Dates extrêmes : 1789-1956

Importance matérielle : plus d'un millier de m.l. (environ 14000 articles)

Condition d’accès : librement communicables pour les dossiers de naturalisation (dossiers ouverts depuis plus de soixante ans) sous réserve qu’ils ne contiennent pas de pièces de moins de trente ans d’âge (arrêté du 11 juin 1998) et sous réserve des restrictions apportées par l’état matériel des documents. Tous les autres dossiers sont librement communicables sous réserve des restrictions apportées par l’état matériel des documents.

Noms des producteurs : Ministère de la Justice, division (puis direction) des affaires civiles et du sceau

Histoire des producteurs : abolie par la Révolution, l’ancienne juridiction gracieuse du Roi est rétablie au profit de Napoléon. Le service du sceau et ses archives remontent à ce rétablissement. En l’an XII est constituée au ministère de la Justice une division des grâces qui, outre les décisions de grâces en faveur des condamnés, a dans ses attributions les dispenses pour mariage, les dispenses de représentation du diplôme de licencié en droit, l’établissement des étrangers en France. En 1809, la division des grâces disparaît : la division criminelle reçoit dans ses attributions les recours en grâce des condamnés et un bureau de la division civile traite désormais des affaires relatives aux naturalisations, admissions à domicile, service et naturalisations à l’étranger, dispenses pour mariages, changements de noms. Indépendamment du ministère de la Justice, est créée en 1808 l’autre institution à l’origine du service du sceau : le Conseil du sceau des titres (majorats, titres, lettres patentes, armoiries, dotations) qui devient la commission du sceau sous la Restauration. Cette dernière fusionne avec le ministère de la Justice en 1830 (ordonnance du 31 octobre 1830 et arrêté du ministère de la Justice du 17 août 1832) : la commission du sceau est supprimée et ses bureaux sont rattachés à la division des affaires civiles du ministère de la Justice qui prend alors le nom de division (plus tard direction) des affaires civiles et du sceau.

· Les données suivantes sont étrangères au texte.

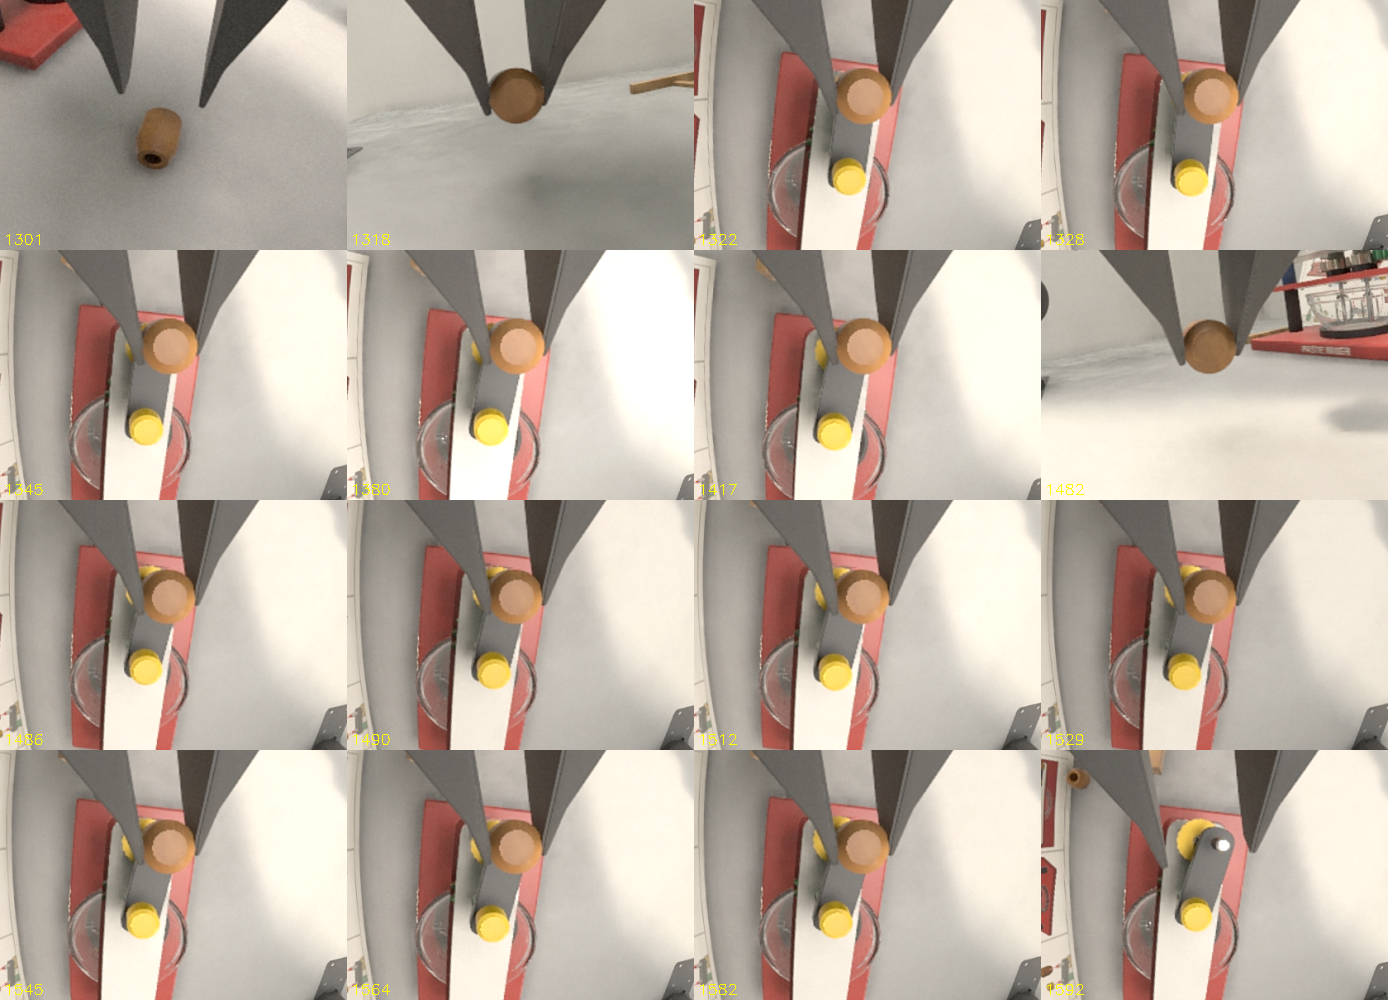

Histoire de la conservation : destinée d'abord à conserver les dossiers de la division civile du ministère de la Justice relatifs aux naturalisations, aux autorisations données à des Français d'entrer ou de rester au service de puissances étrangères et aux fixations de domicile en France, la sous-série BB/11 a reçu aussi ensuite les dossiers concernant les changements de noms (à partir des dossiers de l'année 1821) et les dispenses pour mariages (à partir des dossiers de l'année 1860), on en reparlera (BB/12 et suivants) ainsi que les successions aux titres et aux majorats lorsque la division civile a fusionné avec la commission du sceau pour devenir la division (puis direction) des affaires civiles et du sceau (1832).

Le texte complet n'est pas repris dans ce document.